An easy Dutch oven chicken and rice recipe that combines juicy chicken and fluffy rice in one pot for a comforting, flavorful meal.

This Dutch Oven Chicken and Rice is a comforting one-pot meal featuring juicy, seasoned chicken thighs and fluffy, flavorful rice.
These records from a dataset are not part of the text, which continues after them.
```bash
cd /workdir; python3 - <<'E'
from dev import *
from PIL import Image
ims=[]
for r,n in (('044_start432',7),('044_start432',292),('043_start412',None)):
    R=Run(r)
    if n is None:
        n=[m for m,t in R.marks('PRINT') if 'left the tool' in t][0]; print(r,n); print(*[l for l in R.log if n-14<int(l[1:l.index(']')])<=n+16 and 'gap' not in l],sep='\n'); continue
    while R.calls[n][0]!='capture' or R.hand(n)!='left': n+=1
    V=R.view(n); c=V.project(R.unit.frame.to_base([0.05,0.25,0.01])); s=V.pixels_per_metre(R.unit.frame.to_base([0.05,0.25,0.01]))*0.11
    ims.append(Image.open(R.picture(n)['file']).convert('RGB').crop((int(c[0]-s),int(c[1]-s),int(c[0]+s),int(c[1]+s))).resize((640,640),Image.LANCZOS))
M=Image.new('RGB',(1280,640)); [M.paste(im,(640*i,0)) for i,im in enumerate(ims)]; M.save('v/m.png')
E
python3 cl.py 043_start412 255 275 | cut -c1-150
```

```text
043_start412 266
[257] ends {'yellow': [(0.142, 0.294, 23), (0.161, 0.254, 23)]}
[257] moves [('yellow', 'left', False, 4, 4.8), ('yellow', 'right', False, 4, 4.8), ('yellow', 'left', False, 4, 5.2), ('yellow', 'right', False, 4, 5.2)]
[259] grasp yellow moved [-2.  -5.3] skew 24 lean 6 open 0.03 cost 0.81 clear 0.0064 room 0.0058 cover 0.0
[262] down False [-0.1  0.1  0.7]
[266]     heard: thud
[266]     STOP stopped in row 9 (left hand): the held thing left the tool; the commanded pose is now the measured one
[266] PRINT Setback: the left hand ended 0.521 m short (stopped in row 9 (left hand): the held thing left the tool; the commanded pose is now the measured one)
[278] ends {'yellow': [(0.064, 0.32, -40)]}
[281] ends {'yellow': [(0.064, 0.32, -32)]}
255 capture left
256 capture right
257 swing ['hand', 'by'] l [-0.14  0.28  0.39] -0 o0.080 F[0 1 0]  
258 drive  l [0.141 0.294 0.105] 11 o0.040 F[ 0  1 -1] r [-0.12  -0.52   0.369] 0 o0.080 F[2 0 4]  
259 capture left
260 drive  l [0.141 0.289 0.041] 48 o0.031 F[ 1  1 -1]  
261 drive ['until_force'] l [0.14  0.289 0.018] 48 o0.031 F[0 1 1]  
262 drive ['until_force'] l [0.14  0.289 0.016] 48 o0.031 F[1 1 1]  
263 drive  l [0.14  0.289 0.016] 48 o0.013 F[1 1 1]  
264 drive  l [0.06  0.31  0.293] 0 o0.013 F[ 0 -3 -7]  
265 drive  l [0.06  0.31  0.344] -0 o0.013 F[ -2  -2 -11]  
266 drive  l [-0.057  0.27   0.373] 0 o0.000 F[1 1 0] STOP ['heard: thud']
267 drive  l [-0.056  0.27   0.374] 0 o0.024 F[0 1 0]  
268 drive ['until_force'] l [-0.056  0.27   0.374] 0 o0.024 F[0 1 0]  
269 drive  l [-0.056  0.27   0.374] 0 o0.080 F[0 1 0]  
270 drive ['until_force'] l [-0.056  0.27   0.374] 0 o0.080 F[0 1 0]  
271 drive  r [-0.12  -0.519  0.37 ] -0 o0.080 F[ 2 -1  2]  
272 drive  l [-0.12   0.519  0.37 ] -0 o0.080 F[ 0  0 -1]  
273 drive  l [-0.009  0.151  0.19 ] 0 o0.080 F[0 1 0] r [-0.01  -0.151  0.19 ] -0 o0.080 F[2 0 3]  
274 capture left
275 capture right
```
Perfect for a cozy dinner, this dish is packed with savory herbs and rich textures, making it a family favorite! 🍗🍚

Ingredients

Scale

For the Chicken:

  • 4 bone-in, skin-on chicken thighs (or 2 chicken breasts)
  • 1 tsp salt
  • ½ tsp black pepper
  • 1 tsp smoked paprika
  • 1 tsp garlic powder
  • 1 tbsp olive oil
  • 1 tbsp butter

For the Rice:

  • 1 small onion, diced
  • 3 cloves garlic, minced
  • 1 cup long-grain white rice
  • 2 cups chicken broth
  • 1 tsp dried thyme (or Italian seasoning)
  • ½ tsp salt
  • ¼ tsp black pepper
  • ½ cup frozen peas (optional)
  • 1 tbsp fresh parsley, chopped (for garnish)

Instructions

  1. Season & Sear the Chicken:

    • Pat chicken dry and season with salt, black pepper, smoked paprika, and garlic powder.
    • Heat olive oil and butter in a Dutch oven over medium-high heat.
    • Sear chicken skin-side down for 4-5 minutes, then flip and cook for another 2 minutes.
    • Remove chicken and set aside.
  2. Sauté the Aromatics:

    • In the same Dutch oven, add onion and garlic, cooking for 2 minutes until softened.
    • Stir in rice, salt, black pepper, and thyme, toasting for 1 minute.
  3. Cook the Rice & Chicken Together:

    • Pour in chicken broth and bring to a simmer.
    • Nestle the seared chicken into the rice, skin-side up.
    • Cover and bake in a preheated oven at 350°F (175°C) for 30 minutes.
  4. Final Touches:

    • Remove from the oven and let rest for 5 minutes.
    • Stir in frozen peas (if using) and fluff the rice with a fork.
    • Garnish with fresh parsley and serve warm.

Notes

  • For extra richness, stir in 2 tbsp of heavy cream or Parmesan cheese before serving.
  • For a spicier version, add red pepper flakes or cayenne to the seasoning mix.
  • For a whole-grain option, use brown rice and increase the baking time to 45 minutes.